Наконец их привели в светлый просторный зал. Здесь было пусто, чисто и тихо, но тишина эта была зловещей и страшной. Хитро устроенные загородки вели к помостам с какими-то цепями и крючьями, странными, качающимися досками. Положив руку на блестящий рычаг доски, инженер сказал привычным равнодушным тоном:
— Вот тут, собственно, и происходит самый процесс освобождения от жизни. Животное вводится сюда, затем…
Дальше Алеша ничего уже не слышал — так поразила его необычная формулировка: "освобождение от жизни". Как убивают, детям, слава богу, не показали, и они вышли на площадку пятого этажа, примыкающую к страшному цеху. Отсюда далеко внизу были видны загоны для скота. Они кишели стадами мычащими, блеющими, хрюкающими. Алеша узнал в них геррифордов, йоркширов, линкольнов — все породы, которые разводил его отец, и с ужасом подумал, что среди них может метаться "Панночка" или "Онегин".
Открытие это раздавило его.
Неужели тот чудесный огонек жизни, в заботах о котором отец полагал смысл собственного своего существования, был нужен только для того, чтобы вокруг него наросло достаточное количество мяса, белков, жиров и костей, после чего от него освобождались, как от лишнего и мешающего делу?
Мир начал представляться ему совсем не таким, каким изображал его отец, и рай, царивший в домике на краю совхоза, потускнел.
К лету Алеша вернулся домой совсем другим.

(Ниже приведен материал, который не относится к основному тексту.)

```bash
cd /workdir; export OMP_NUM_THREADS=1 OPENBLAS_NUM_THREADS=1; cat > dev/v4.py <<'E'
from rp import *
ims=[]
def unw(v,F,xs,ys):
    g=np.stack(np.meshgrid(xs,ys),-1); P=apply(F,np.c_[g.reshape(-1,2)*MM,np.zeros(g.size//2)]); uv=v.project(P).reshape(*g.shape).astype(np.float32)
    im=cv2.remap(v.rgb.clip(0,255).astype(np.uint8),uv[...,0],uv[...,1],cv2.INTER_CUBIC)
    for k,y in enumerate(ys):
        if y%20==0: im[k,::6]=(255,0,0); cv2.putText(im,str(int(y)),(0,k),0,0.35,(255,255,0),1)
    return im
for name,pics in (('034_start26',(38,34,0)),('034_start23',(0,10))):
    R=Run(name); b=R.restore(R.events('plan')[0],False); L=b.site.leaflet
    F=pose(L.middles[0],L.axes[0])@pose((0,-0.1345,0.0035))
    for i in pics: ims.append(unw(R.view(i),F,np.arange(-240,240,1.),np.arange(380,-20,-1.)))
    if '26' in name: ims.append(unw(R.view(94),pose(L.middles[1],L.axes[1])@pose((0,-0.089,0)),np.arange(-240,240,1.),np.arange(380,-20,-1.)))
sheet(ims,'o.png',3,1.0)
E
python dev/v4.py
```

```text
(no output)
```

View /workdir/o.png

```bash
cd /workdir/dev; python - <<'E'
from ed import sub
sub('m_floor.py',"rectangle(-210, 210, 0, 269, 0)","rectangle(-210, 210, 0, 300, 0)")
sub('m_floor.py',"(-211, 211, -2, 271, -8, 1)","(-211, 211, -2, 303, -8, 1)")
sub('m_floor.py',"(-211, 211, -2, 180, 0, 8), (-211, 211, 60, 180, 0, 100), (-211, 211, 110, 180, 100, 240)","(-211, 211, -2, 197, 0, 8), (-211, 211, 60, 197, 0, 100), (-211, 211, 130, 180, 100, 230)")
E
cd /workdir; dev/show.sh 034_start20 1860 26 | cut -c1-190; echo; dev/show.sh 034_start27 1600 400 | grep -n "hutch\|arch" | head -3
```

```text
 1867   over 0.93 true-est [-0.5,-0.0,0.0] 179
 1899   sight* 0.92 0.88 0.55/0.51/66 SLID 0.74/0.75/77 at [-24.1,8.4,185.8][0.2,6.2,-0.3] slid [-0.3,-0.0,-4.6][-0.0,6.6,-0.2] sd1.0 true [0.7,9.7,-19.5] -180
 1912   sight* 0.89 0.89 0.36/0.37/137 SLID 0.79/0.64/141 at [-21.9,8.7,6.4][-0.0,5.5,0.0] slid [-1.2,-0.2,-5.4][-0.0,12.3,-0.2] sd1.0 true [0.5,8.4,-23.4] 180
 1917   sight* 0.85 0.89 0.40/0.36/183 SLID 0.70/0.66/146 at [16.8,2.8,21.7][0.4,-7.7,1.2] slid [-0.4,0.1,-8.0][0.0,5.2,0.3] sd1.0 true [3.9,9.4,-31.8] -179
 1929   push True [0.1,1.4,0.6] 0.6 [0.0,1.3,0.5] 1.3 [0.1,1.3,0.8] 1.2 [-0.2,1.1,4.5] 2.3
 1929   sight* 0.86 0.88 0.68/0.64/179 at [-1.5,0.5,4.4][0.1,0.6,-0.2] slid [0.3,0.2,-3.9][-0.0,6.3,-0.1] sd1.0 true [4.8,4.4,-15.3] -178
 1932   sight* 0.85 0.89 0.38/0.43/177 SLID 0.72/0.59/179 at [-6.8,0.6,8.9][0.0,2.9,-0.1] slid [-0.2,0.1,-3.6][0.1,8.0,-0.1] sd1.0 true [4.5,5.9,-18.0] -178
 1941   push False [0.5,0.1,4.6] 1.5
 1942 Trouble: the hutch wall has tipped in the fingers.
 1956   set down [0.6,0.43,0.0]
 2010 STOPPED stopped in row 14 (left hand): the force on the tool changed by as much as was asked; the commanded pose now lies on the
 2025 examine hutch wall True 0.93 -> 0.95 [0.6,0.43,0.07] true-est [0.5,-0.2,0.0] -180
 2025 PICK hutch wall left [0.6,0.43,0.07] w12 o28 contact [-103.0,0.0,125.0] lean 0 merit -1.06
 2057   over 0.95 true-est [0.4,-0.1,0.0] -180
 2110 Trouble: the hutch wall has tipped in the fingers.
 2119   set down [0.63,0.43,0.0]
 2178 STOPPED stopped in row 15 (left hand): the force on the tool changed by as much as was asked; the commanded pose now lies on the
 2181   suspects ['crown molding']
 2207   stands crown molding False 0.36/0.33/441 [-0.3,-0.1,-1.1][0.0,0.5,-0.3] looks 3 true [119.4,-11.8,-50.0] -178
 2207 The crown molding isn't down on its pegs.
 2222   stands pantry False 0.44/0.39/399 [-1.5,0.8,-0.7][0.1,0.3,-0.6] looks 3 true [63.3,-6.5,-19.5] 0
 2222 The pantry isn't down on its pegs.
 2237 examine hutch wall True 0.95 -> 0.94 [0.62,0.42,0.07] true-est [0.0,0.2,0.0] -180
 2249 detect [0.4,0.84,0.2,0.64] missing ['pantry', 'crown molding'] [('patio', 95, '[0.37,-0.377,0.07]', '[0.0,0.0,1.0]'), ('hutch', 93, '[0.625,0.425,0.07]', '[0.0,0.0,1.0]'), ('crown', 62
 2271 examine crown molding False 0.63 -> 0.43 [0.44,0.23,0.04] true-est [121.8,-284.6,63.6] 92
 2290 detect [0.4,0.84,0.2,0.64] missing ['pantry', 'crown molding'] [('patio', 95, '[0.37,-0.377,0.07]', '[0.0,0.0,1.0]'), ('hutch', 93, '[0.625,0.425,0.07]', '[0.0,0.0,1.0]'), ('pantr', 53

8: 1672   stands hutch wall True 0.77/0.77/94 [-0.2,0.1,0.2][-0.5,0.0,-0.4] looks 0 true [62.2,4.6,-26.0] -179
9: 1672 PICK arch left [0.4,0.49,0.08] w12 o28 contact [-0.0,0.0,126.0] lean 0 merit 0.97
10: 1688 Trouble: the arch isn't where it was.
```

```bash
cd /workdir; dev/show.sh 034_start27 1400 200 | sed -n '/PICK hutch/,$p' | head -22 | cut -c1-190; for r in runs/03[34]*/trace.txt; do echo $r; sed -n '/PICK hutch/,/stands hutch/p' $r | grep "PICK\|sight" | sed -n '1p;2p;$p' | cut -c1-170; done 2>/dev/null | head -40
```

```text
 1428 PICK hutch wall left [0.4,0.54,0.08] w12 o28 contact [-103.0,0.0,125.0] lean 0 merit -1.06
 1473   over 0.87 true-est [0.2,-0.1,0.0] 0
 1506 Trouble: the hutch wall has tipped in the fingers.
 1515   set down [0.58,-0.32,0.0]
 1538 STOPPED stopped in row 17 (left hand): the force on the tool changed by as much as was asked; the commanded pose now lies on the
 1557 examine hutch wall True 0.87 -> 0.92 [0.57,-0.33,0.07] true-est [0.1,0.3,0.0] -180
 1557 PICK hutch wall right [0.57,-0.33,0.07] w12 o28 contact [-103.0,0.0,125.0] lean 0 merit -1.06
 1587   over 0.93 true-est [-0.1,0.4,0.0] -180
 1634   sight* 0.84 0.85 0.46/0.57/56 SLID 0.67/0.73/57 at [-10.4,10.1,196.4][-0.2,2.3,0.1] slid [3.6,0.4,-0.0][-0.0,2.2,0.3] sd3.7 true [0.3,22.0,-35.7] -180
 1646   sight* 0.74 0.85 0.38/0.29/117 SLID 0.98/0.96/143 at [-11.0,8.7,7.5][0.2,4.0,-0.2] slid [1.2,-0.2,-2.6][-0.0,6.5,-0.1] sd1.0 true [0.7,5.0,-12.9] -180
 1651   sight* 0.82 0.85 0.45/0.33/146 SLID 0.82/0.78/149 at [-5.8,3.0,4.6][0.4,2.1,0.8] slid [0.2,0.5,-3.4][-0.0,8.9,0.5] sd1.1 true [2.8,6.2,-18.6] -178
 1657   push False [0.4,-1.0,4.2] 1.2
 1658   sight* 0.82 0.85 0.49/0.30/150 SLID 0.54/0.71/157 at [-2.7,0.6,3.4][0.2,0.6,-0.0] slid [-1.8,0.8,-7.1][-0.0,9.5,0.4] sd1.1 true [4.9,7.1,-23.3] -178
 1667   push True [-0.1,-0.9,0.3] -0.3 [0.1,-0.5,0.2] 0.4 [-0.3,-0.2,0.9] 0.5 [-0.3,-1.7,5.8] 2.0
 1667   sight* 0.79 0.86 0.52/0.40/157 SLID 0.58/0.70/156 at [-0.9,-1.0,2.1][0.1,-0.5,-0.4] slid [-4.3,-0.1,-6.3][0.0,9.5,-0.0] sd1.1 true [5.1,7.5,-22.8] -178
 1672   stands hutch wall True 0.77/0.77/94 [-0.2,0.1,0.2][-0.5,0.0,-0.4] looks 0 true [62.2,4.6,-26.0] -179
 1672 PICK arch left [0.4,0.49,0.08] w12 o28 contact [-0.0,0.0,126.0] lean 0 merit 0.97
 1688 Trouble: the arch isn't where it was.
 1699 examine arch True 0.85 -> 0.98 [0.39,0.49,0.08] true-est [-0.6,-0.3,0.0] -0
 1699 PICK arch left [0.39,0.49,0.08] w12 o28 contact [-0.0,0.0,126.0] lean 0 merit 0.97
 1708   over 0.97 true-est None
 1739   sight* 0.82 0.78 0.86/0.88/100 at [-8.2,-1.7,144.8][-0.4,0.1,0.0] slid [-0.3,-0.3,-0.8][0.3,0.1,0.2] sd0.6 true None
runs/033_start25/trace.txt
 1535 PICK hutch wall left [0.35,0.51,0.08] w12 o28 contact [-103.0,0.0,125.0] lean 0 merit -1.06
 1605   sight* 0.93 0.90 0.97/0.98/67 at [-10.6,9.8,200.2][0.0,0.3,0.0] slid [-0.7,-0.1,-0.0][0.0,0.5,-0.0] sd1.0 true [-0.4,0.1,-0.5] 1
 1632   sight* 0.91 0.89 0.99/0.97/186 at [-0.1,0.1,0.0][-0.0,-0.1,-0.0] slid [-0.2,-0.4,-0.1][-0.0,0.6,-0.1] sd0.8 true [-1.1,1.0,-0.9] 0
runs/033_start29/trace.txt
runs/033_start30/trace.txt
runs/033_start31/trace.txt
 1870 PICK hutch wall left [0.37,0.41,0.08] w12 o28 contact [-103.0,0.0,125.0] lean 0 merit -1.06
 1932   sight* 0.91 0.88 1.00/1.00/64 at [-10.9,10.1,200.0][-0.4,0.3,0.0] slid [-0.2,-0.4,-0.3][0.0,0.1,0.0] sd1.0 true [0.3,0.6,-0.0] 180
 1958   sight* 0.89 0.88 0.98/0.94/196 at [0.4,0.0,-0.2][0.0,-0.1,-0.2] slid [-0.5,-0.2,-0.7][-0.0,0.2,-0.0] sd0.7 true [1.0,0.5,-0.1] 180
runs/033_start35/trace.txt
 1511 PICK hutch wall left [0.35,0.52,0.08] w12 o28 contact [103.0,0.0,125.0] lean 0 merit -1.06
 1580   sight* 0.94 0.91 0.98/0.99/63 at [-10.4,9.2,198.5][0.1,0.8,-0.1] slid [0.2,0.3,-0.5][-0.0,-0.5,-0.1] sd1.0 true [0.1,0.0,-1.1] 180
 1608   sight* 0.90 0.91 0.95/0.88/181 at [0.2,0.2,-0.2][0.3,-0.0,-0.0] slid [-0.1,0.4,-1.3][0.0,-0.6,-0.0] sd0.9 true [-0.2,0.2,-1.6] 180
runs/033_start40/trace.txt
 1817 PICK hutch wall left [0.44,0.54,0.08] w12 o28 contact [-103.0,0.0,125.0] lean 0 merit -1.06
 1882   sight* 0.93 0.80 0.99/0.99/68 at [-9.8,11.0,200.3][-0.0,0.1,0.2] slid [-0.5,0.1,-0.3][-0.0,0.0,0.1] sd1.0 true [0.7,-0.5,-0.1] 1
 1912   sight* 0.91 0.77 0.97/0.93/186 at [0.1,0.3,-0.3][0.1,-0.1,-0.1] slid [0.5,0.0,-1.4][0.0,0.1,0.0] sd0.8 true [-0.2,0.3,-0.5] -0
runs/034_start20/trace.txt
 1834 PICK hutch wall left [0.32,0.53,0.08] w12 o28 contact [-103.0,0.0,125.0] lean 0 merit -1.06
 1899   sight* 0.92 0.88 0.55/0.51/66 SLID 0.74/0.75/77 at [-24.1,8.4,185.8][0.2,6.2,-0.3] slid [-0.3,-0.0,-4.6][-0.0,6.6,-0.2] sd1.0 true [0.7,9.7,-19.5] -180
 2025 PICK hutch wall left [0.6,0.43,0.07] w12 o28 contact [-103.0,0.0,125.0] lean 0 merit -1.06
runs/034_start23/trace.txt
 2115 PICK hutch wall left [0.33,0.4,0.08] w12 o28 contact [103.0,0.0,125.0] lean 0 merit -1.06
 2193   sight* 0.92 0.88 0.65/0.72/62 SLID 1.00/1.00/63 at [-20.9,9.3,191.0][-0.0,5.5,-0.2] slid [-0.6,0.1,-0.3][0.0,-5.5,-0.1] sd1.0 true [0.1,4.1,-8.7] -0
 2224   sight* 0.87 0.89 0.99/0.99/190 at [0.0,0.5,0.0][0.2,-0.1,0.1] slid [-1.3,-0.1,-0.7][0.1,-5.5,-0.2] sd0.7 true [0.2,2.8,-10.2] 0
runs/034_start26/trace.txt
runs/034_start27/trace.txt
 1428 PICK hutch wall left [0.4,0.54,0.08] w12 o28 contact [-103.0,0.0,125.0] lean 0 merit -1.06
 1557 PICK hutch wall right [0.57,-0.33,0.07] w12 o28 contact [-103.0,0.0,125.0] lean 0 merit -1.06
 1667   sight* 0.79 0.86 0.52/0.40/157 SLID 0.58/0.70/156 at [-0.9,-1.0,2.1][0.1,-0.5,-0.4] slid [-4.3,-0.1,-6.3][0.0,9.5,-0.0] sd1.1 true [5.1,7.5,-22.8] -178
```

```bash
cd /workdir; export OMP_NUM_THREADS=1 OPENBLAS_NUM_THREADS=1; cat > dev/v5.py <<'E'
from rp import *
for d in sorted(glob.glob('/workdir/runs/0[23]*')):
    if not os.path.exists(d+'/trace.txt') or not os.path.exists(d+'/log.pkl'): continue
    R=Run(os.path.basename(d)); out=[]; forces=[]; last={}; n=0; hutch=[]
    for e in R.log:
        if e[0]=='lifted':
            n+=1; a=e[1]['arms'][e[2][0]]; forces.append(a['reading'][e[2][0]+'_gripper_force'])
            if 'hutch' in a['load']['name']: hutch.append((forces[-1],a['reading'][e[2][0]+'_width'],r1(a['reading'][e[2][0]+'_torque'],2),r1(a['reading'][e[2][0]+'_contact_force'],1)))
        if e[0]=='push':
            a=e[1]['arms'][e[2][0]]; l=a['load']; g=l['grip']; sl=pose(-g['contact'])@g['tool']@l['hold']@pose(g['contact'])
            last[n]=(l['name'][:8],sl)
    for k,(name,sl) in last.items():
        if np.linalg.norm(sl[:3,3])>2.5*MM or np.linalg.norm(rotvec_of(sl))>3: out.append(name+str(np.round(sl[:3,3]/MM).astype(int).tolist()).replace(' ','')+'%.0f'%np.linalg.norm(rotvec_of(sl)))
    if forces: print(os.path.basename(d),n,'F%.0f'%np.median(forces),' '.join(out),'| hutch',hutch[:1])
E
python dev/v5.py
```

Восторженность отца по поводу народившихся весною новых милых существ казалась ему теперь ложью, или слепотой, или (что было хуже всего) ограниченностью. Он долго не решался задать отцу прямого вопроса, но однажды, за очередным пирогом по случаю рождения ягненка того веса, которого добивался Сергей Петрович, не сдержался и выложил все, что видел на мясокомбинате и что думал об этом. Он рассказал это с тем страстным, вдохновенным и скорбным гневом, с каким может говорить только подросток, впервые столкнувшийся с несправедливостью и осознавший ее.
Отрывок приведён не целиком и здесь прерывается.